By this the God was near; my soul waxed strong,
And wider orbed the vision of the world
As fate drew nigh. He stooped, all gentleness,
Inviting touches of the tender hands,
And wore the wreaths they twisted round his horns
In lordly-playful wise, me all this while
Summoning by great mandates at my heart,
Which silenced every less authentic call,
Away, away, from girlhood, home, sweet friends,
The daily dictates of my mother’s will,
Agenor’s cherishing hand, and all the ways
Of the calm household. I would fain have felt
Some ruth to part from these, the tender ties
Severing with thrills of passion.

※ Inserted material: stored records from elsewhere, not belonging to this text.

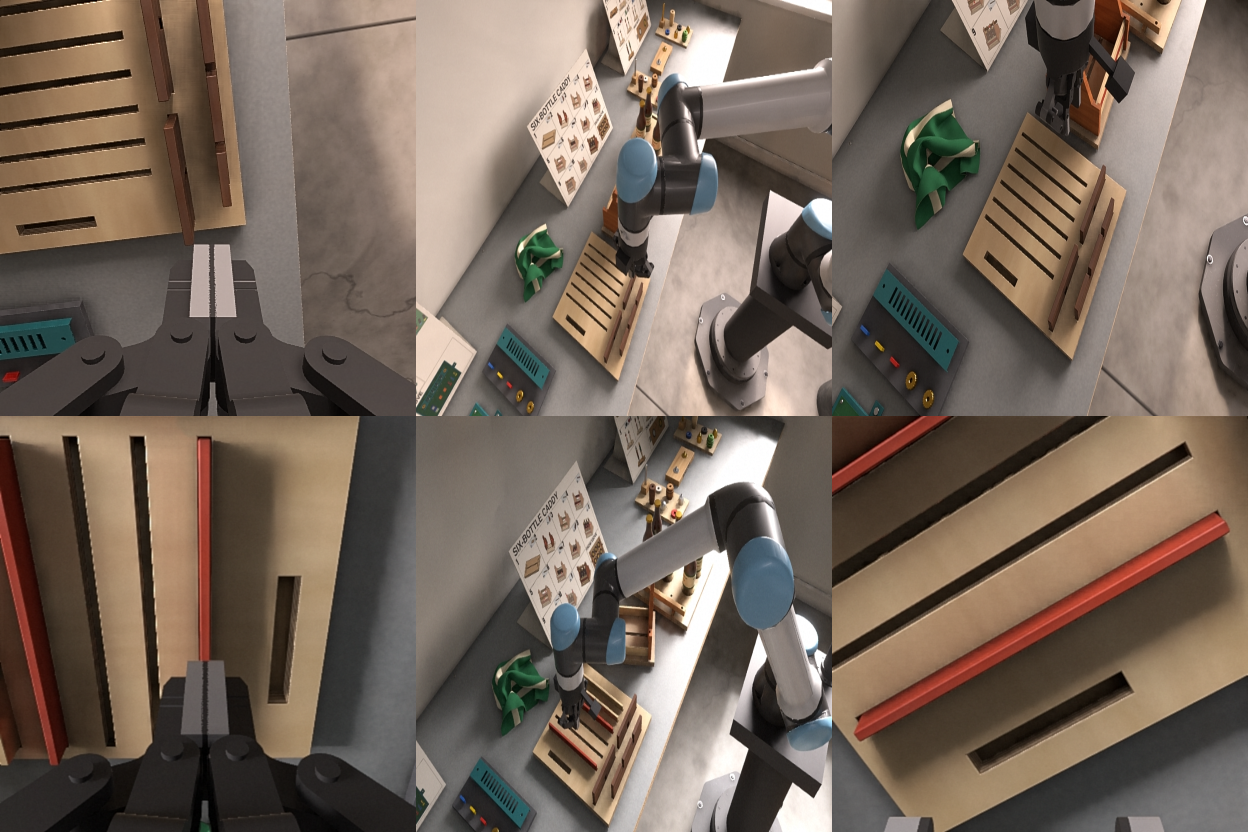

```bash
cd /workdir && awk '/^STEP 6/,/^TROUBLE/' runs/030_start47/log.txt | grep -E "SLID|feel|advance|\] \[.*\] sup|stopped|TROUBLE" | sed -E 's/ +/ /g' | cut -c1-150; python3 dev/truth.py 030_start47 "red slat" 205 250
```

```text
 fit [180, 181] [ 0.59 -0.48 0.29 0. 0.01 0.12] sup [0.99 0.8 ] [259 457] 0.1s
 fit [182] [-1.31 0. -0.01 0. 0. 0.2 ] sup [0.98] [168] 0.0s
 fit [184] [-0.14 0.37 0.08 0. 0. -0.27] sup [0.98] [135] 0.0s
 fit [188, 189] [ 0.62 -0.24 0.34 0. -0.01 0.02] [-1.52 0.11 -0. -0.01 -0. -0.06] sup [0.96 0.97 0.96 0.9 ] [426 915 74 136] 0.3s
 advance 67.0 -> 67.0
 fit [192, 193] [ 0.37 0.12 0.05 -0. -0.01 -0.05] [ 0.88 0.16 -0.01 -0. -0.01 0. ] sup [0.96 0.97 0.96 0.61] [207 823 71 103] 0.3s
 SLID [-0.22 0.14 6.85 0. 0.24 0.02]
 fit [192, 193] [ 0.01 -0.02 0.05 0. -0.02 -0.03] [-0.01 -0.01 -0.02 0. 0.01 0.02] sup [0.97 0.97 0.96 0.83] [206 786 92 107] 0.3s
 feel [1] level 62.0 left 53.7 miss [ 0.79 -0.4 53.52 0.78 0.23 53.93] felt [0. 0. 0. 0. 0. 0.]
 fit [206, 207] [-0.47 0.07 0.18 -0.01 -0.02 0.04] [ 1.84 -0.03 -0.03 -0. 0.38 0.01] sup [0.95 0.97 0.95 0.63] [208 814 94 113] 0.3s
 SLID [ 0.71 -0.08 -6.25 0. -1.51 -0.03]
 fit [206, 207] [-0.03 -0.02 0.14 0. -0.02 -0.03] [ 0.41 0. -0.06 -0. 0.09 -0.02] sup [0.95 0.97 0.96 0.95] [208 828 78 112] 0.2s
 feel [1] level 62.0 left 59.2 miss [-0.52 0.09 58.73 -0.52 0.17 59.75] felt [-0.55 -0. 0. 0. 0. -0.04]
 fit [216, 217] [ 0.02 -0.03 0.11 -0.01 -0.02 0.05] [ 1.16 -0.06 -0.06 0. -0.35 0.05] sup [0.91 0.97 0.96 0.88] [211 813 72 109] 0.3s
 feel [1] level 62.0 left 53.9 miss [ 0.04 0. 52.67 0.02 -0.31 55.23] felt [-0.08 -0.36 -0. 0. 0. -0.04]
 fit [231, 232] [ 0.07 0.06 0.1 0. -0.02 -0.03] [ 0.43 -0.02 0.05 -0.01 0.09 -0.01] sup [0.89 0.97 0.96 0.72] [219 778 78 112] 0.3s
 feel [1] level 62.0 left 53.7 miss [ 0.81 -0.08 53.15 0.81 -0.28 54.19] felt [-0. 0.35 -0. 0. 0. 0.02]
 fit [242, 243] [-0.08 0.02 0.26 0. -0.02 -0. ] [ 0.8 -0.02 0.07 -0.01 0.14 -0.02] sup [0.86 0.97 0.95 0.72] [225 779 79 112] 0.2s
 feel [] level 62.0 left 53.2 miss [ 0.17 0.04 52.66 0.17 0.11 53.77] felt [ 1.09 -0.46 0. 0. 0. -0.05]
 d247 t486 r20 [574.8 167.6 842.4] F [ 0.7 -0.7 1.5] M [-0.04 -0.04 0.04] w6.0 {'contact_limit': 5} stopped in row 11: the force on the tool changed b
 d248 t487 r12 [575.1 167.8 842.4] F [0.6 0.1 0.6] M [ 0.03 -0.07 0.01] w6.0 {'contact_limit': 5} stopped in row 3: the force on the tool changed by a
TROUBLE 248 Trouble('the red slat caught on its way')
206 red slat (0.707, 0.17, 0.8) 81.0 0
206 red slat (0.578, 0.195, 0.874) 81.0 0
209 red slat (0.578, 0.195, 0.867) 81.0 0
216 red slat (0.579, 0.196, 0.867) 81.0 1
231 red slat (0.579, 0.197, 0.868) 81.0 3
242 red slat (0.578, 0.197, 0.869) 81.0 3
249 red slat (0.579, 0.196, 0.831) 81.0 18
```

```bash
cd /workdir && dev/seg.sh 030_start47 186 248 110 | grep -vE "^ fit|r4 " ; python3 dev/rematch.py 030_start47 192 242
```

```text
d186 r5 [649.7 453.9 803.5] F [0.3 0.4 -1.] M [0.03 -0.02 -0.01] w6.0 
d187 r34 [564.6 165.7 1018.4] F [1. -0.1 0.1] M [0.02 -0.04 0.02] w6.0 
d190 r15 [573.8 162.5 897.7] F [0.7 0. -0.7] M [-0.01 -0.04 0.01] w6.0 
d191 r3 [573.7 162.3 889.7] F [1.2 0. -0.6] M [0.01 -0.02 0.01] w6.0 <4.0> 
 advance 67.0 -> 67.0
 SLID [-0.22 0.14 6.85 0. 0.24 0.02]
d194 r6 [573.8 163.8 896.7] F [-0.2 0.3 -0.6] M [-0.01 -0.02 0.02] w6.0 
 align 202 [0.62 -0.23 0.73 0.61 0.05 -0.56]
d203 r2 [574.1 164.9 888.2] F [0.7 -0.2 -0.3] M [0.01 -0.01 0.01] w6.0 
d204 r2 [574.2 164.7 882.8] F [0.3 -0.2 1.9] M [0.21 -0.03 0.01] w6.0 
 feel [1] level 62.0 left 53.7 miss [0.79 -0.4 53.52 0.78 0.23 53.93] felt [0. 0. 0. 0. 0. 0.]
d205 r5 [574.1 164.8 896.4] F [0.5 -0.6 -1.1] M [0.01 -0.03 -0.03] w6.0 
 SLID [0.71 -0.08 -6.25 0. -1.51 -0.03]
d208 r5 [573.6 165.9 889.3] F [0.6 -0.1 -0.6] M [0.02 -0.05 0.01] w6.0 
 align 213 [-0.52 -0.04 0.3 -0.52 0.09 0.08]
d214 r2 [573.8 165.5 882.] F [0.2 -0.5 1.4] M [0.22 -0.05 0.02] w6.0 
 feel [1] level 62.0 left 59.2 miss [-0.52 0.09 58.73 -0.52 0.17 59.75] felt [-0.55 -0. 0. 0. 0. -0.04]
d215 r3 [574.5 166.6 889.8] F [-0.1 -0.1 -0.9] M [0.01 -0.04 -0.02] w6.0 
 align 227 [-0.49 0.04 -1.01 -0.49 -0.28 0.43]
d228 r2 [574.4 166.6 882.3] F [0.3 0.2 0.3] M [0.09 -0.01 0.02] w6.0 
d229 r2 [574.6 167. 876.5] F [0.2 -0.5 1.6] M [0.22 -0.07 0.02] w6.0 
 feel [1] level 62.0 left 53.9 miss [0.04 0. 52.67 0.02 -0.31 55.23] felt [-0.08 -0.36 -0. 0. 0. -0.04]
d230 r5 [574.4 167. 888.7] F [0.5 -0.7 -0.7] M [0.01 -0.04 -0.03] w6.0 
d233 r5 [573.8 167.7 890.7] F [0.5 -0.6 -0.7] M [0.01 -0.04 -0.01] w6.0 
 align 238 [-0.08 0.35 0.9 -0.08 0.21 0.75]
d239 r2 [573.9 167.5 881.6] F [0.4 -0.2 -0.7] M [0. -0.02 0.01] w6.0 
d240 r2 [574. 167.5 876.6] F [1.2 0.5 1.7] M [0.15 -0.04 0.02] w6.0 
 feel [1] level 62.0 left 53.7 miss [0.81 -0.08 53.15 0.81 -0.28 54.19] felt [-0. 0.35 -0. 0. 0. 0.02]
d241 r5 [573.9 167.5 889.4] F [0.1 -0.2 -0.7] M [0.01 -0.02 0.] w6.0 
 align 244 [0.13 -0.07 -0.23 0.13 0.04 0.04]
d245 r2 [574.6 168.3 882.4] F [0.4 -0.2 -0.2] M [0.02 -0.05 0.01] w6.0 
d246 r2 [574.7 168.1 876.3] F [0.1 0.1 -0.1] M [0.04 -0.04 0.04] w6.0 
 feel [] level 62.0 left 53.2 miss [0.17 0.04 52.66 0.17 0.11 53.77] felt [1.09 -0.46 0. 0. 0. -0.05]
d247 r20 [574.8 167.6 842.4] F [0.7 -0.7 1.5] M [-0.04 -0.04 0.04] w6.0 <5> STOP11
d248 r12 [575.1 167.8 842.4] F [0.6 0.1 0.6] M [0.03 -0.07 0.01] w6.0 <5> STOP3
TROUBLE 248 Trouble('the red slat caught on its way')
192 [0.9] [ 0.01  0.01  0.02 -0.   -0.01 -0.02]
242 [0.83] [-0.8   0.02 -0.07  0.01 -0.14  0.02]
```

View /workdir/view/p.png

Can I blame
My heart for light surrender of things dear,
And hardness of a little selfish soul?
Nay: the decree of joy was over me,
There was the altar, I, the sacrifice
Foredoomed to life, not death; the victim bound
Looked for the stroke, the world’s one fact for her,
The blissful consummation: straight to this
Her course had tended from the hour of birth.
Even till this careless morn of maidenhood
A sudden splendour changed to life’s high noon:
For this my mother taught me gracious things,
My father’s thoughts had dealt with me, for this
The least flower blossomed, the least cloud went by,
All things conspired for this; the glad event
Summed my full past and held it, as the fruit
Holds the fair sequence of the bud and flower
In soft matureness.

Now he bent the knee;
I never doubted of my part to do,
Nor lingered idly, since to veil command
In tender invitation pleased my lord;
I sat, and round his neck one arm I laid
Beyond all chance secure. Whether my weight
Or the soft pressure of the encircling arm
Quickened in him some unexpected bliss
I know not, but his flight was one steep rush.
O uncontrollable and joyous rage!
O splendour of the multitudinous sea!
Swift foam about my feet, the eager stroke
Of the strong swimmer, new sea-creatures brave,
And uproar of blown conch, and shouting lips
Under the open heaven; till Crete rose fair
With steadfast shining peak, and promontories.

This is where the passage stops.